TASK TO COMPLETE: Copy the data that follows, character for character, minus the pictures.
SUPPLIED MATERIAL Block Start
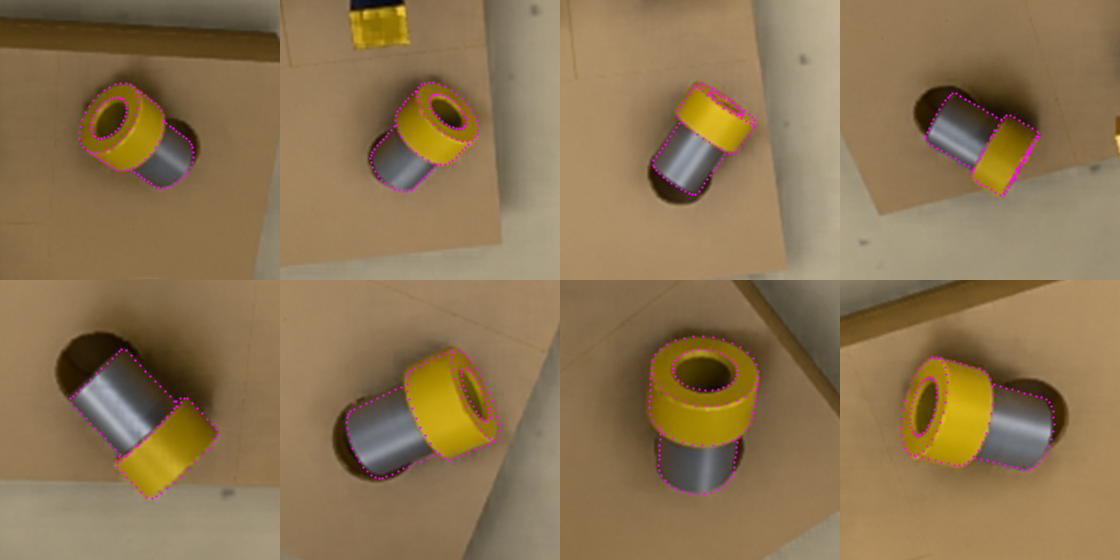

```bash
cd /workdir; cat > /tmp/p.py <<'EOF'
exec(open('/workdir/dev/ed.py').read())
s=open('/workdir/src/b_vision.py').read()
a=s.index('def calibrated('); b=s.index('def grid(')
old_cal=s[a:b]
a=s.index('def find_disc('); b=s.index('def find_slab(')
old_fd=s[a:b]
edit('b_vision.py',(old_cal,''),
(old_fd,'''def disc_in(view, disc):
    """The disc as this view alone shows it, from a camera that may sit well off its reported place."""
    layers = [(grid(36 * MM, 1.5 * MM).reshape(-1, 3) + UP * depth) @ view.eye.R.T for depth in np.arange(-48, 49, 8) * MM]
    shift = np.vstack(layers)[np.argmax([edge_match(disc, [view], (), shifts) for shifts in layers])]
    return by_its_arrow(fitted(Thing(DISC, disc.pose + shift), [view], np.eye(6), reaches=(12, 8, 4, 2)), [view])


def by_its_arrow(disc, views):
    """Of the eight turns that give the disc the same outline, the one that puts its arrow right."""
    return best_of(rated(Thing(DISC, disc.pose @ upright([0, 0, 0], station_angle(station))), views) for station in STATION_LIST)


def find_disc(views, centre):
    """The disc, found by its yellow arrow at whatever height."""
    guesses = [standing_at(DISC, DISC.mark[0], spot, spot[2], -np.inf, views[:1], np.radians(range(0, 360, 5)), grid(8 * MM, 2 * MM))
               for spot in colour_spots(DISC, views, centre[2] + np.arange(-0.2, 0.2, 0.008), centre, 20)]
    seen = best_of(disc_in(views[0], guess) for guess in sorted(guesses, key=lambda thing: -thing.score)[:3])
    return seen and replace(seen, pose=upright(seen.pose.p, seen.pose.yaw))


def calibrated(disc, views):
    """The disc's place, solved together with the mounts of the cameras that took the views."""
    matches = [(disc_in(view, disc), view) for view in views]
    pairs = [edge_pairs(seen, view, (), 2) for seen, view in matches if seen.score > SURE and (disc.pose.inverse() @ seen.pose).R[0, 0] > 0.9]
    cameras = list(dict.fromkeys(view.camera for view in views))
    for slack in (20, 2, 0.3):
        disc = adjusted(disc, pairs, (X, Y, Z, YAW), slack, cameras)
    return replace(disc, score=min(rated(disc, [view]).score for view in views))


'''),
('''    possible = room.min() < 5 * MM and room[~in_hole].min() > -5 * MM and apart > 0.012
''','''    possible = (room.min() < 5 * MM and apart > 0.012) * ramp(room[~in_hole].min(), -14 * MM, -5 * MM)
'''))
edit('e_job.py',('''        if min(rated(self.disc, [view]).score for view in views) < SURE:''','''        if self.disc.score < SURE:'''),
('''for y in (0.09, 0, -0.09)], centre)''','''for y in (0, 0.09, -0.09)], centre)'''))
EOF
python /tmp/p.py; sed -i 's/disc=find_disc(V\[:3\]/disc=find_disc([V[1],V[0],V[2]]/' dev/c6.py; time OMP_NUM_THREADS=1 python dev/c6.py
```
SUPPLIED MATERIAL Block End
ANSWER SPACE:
```bash
cd /workdir; cat > /tmp/p.py <<'EOF'
exec(open('/workdir/dev/ed.py').read())
s=open('/workdir/src/b_vision.py').read()
a=s.index('def calibrated('); b=s.index('def grid(')
old_cal=s[a:b]
a=s.index('def find_disc('); b=s.index('def find_slab(')
old_fd=s[a:b]
edit('b_vision.py',(old_cal,''),
(old_fd,'''def disc_in(view, disc):
    """The disc as this view alone shows it, from a camera that may sit well off its reported place."""
    layers = [(grid(36 * MM, 1.5 * MM).reshape(-1, 3) + UP * depth) @ view.eye.R.T for depth in np.arange(-48, 49, 8) * MM]
    shift = np.vstack(layers)[np.argmax([edge_match(disc, [view], (), shifts) for shifts in layers])]
    return by_its_arrow(fitted(Thing(DISC, disc.pose + shift), [view], np.eye(6), reaches=(12, 8, 4, 2)), [view])


def by_its_arrow(disc, views):
    """Of the eight turns that give the disc the same outline, the one that puts its arrow right."""
    return best_of(rated(Thing(DISC, disc.pose @ upright([0, 0, 0], station_angle(station))), views) for station in STATION_LIST)


def find_disc(views, centre):
    """The disc, found by its yellow arrow at whatever height."""
    guesses = [standing_at(DISC, DISC.mark[0], spot, spot[2], -np.inf, views[:1], np.radians(range(0, 360, 5)), grid(8 * MM, 2 * MM))
               for spot in colour_spots(DISC, views, centre[2] + np.arange(-0.2, 0.2, 0.008), centre, 20)]
    seen = best_of(disc_in(views[0], guess) for guess in sorted(guesses, key=lambda thing: -thing.score)[:3])
    return seen and replace(seen, pose=upright(seen.pose.p, seen.pose.yaw))


def calibrated(disc, views):
    """The disc's place, solved together with the mounts of the cameras that took the views."""
    matches = [(disc_in(view, disc), view) for view in views]
    pairs = [edge_pairs(seen, view, (), 2) for seen, view in matches if seen.score > SURE and (disc.pose.inverse() @ seen.pose).R[0, 0] > 0.9]
    cameras = list(dict.fromkeys(view.camera for view in views))
    for slack in (20, 2, 0.3):
        disc = adjusted(disc, pairs, (X, Y, Z, YAW), slack, cameras)
    return replace(disc, score=min(rated(disc, [view]).score for view in views))


'''),
('''    possible = room.min() < 5 * MM and room[~in_hole].min() > -5 * MM and apart > 0.012
''','''    possible = (room.min() < 5 * MM and apart > 0.012) * ramp(room[~in_hole].min(), -14 * MM, -5 * MM)
'''))
edit('e_job.py',('''        if min(rated(self.disc, [view]).score for view in views) < SURE:''','''        if self.disc.score < SURE:'''),
('''for y in (0.09, 0, -0.09)], centre)''','''for y in (0, 0.09, -0.09)], centre)'''))
EOF
python /tmp/p.py; sed -i 's/disc=find_disc(V\[:3\]/disc=find_disc([V[1],V[0],V[2]]/' dev/c6.py; time OMP_NUM_THREADS=1 python dev/c6.py
```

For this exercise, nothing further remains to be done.